La forte crescita economica dei mercati emergenti, guidata da urbanizzazione e industrializzazione, è la principale causa della domanda di materie prime. Questo processo, inevitabile, è destinato a salire almeno per i prossimi vent’anni. Paesi come Cina e India hanno certamente condizionato la forte crescita dell’uso dei materiali industriali soprattutto perché si trovano nelle prime fasi di ammodernamento.

Per queste due grandi nazioni, prese ad esempio, con un prodotto interno lordo pro capite, quadruplicabile entro il 2040, la domanda di materie prime necessarie a produrre investimenti e beni di consumo è destinata a crescere in modo esponenziale. A fronte di ciò si assisterà a un aumento globale della ricchezza che comporterà per uffici, abitazioni, automobili, strade, treni, aeroporti, lavatrici, frigoriferi, dispositivi informatici, macchine utensili, impianti industriali un utilizzo intensivo di materie prime.

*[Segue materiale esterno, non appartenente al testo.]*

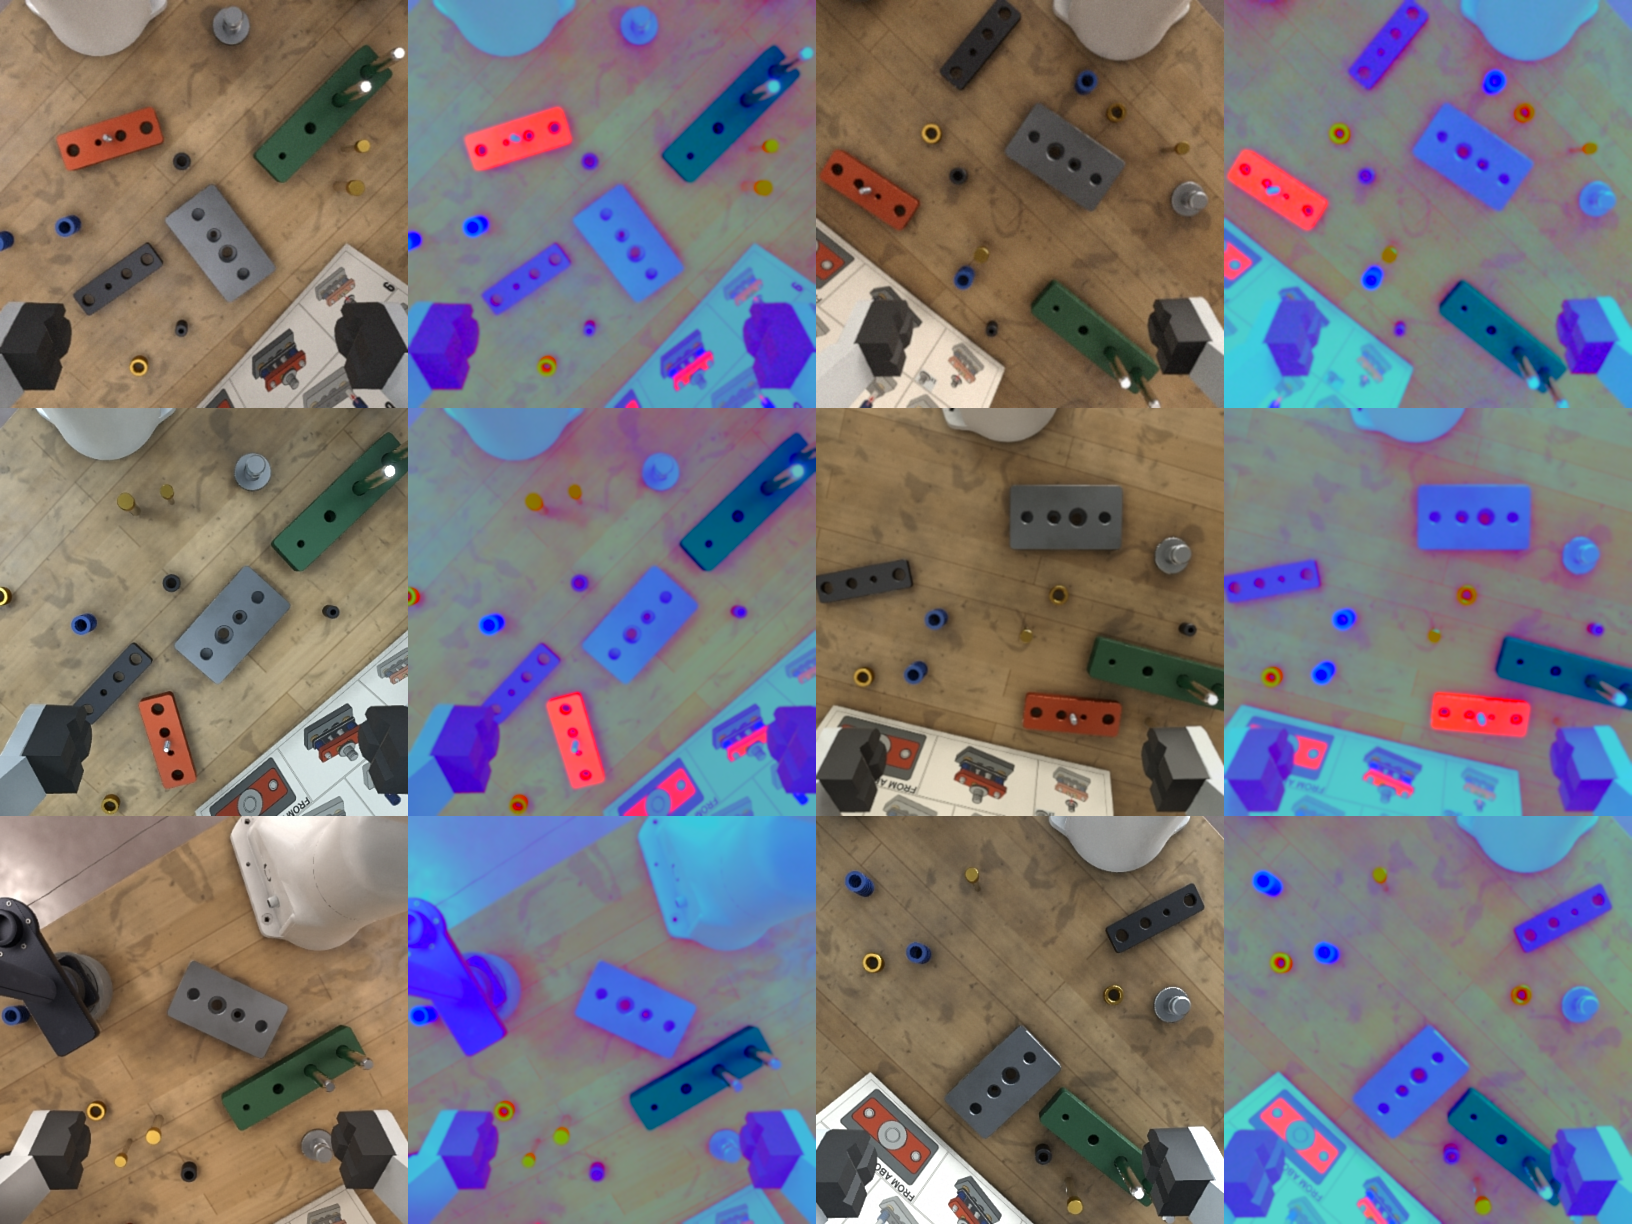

Vorrei però fare una riflessione: con un aumento così veloce della domanda di materie prime non si rischia di far crescere i costi di produzione in modo incontrollato e le nazioni sopra citate trascinino il sistema globale al collasso? Forse la cultura del riciclo, in modo specifico dei materiali metallici, potrebbe aiutare il sistema. Ad esempio, la rottamazione e il riciclo di elementi provenienti da impianti industriali, comporta delicati problemi tecnici ed ecologici: oltre il 25% dei rifiuti finisce nel “fluff”, costituito da una miscela di materiali metallici come ferro e alluminio, materie plastiche, gomma, vetro, fibre tessili, vernici, e altro.
Tuttavia qualsiasi processo di trattamento e di riciclo dei rifiuti si lascia dietro inevitabilmente altri scarti e inquinamenti. Lo stesso riciclo dei rifiuti richiede la soluzione di problemi chimici, tecnici, commerciali, argomenti di una vera e propria merceologia del riciclo. Meglio continuare a sfruttare il sottosuolo con un forte punto di domanda per le generazioni future o riciclare cercando di minimizzare l’impatto ambientale?